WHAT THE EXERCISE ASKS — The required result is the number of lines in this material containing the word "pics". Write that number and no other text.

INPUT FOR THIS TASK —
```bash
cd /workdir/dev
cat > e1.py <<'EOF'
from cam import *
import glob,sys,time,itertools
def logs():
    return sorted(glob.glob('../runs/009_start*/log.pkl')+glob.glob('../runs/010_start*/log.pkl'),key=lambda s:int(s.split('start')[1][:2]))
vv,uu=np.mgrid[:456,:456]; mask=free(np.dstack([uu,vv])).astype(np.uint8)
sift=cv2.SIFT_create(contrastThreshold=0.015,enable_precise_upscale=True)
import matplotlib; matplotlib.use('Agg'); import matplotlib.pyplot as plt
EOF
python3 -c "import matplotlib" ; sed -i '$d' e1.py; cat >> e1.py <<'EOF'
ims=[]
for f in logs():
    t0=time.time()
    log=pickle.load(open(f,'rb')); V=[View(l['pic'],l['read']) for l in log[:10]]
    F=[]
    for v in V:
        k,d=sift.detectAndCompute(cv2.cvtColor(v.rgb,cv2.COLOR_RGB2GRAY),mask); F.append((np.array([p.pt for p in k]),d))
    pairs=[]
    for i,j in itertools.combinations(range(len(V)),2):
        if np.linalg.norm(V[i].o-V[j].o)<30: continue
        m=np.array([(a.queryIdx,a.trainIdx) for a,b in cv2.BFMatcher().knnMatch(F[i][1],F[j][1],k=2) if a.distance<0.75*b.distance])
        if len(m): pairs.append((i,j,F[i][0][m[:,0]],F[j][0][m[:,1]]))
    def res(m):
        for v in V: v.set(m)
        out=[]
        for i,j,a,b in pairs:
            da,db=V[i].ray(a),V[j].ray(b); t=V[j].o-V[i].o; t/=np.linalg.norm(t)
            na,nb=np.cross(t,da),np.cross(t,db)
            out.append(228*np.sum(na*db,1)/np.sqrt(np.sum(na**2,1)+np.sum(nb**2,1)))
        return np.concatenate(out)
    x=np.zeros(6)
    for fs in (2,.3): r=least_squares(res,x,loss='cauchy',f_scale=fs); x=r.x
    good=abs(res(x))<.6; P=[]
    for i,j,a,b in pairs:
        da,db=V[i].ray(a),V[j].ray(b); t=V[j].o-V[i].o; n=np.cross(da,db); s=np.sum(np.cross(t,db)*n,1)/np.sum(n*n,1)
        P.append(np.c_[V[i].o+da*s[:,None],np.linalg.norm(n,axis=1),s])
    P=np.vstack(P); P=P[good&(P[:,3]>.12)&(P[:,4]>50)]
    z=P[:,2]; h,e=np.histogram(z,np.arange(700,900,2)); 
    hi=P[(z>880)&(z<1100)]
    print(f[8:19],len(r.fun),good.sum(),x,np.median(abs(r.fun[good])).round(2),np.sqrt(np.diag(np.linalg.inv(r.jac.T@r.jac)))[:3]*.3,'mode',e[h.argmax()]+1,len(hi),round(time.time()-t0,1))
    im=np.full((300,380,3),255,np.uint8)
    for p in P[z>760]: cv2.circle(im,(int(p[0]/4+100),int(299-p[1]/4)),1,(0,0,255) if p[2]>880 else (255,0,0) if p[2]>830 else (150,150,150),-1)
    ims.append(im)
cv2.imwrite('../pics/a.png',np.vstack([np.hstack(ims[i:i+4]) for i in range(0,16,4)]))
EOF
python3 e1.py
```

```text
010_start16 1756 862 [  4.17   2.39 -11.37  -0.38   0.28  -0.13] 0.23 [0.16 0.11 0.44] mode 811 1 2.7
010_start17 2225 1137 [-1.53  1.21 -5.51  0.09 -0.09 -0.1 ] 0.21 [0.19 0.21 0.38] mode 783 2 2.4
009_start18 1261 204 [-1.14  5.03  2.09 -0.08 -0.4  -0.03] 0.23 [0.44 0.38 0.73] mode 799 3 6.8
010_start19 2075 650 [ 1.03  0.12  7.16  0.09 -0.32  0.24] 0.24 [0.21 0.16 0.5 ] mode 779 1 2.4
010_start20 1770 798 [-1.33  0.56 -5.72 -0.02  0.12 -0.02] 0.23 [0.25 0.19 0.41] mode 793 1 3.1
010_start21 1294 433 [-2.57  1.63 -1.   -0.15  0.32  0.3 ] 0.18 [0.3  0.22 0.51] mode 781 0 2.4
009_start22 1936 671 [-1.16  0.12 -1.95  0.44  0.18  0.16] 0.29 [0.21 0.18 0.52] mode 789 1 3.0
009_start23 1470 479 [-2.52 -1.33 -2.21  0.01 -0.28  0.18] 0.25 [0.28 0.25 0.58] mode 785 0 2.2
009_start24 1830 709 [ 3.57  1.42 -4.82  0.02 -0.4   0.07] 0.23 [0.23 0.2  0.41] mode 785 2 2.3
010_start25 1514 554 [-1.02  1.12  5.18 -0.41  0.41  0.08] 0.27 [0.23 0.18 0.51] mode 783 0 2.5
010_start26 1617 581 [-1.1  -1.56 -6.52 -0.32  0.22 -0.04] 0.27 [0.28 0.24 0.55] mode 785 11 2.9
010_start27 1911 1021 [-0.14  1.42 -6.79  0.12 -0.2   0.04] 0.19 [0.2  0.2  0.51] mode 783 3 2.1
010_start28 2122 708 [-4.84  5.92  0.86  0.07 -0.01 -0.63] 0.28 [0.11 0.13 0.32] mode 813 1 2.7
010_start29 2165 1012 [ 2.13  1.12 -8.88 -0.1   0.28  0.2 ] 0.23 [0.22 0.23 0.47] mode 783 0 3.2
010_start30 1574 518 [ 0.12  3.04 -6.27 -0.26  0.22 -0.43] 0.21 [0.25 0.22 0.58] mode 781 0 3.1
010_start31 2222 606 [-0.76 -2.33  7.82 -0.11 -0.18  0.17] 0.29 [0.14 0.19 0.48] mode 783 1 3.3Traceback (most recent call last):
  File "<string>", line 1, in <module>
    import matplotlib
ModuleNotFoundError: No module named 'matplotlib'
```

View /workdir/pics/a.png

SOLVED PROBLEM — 2